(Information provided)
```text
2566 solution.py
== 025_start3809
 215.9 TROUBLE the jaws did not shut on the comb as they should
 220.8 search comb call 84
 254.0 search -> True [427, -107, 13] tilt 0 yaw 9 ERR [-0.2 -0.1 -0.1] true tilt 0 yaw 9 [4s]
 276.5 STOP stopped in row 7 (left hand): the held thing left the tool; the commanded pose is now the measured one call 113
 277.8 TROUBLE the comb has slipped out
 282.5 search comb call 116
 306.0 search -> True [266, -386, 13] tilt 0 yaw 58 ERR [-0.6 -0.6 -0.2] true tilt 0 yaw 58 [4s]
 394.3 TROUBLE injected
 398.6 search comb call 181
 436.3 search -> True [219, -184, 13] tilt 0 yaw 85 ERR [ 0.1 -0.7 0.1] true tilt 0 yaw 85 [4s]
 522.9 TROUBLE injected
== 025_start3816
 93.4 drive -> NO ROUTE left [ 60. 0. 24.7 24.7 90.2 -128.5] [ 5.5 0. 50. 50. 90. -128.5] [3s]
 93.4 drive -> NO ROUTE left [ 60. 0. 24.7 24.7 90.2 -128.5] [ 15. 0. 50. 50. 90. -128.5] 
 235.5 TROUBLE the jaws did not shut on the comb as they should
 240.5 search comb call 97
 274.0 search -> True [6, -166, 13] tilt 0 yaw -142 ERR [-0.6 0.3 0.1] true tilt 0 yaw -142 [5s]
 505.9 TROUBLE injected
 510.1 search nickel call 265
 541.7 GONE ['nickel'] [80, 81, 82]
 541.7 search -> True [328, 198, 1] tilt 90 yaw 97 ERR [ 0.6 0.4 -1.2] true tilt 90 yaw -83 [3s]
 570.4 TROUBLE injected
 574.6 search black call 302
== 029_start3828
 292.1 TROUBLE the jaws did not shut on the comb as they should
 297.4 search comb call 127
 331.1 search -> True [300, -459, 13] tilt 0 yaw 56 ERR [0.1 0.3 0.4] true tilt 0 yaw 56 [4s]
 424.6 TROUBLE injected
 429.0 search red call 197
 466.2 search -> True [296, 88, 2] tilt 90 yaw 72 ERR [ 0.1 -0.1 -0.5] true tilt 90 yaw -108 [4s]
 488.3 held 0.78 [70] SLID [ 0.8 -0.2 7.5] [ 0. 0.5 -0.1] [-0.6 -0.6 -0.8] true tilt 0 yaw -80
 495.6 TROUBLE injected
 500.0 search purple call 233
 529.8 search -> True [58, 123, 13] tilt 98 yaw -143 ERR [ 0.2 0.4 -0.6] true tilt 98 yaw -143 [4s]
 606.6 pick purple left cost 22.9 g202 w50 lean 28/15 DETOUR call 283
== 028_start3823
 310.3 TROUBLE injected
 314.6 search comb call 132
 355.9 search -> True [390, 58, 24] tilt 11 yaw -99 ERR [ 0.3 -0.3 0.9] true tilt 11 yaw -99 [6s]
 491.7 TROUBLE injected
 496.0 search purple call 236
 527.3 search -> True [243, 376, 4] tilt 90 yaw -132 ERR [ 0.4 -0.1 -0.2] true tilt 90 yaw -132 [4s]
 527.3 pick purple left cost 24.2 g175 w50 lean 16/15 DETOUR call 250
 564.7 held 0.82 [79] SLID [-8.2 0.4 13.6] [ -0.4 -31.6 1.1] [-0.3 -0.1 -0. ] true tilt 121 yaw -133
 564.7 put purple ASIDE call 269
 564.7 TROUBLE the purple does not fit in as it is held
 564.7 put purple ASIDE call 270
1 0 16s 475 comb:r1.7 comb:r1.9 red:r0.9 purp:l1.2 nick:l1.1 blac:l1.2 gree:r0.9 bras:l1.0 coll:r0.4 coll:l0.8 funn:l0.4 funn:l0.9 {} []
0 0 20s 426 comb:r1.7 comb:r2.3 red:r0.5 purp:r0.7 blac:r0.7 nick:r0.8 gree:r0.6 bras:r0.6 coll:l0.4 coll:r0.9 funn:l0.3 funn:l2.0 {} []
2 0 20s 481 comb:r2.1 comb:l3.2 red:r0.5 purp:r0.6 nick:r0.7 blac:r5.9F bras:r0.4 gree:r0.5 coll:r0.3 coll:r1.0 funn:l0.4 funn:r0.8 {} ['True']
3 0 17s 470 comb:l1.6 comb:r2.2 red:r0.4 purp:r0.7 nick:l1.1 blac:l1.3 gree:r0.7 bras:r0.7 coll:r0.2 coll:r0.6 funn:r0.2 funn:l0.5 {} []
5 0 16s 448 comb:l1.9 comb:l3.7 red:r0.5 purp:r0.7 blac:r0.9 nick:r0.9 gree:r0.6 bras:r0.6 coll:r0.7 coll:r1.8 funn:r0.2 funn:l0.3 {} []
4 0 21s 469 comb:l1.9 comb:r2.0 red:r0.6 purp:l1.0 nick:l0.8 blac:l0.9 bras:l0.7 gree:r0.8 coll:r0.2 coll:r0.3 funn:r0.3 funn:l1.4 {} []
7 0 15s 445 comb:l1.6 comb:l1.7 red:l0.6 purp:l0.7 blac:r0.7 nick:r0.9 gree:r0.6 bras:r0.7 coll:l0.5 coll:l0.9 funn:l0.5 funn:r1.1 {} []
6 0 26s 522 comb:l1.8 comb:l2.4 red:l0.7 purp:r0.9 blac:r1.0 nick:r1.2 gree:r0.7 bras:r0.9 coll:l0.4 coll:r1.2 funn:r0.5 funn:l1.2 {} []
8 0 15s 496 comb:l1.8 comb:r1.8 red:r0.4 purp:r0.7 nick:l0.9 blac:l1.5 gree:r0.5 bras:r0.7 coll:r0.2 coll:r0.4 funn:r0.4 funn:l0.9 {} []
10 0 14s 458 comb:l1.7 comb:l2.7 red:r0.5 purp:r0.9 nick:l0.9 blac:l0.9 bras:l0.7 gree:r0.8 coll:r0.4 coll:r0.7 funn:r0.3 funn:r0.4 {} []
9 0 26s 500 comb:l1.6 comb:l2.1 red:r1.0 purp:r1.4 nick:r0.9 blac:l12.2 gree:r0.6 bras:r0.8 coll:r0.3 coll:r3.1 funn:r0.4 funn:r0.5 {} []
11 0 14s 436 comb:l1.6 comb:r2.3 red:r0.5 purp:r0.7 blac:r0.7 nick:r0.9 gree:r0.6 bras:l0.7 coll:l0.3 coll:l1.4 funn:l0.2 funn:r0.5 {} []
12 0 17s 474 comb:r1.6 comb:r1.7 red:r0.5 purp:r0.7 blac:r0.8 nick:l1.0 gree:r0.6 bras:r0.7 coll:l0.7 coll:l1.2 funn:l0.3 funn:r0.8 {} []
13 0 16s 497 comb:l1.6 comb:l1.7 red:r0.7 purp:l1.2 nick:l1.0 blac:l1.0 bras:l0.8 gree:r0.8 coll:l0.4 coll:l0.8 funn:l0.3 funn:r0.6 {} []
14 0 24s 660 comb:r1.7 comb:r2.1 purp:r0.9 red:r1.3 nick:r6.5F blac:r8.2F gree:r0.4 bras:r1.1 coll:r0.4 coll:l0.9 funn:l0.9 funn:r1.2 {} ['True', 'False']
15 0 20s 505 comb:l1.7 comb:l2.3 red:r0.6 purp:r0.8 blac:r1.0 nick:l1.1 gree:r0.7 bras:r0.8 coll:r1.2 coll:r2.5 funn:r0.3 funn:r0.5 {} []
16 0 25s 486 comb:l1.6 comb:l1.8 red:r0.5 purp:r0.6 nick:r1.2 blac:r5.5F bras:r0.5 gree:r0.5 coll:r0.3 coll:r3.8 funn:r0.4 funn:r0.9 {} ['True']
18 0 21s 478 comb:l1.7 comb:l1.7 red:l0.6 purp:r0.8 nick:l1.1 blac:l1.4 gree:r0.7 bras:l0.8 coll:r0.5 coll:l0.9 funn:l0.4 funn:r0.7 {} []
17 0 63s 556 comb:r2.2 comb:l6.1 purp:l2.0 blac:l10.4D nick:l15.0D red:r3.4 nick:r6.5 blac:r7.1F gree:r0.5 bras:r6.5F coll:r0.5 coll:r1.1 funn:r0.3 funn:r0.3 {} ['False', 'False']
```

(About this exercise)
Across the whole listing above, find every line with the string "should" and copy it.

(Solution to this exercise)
 215.9 TROUBLE the jaws did not shut on the comb as they should
 235.5 TROUBLE the jaws did not shut on the comb as they should
 292.1 TROUBLE the jaws did not shut on the comb as they should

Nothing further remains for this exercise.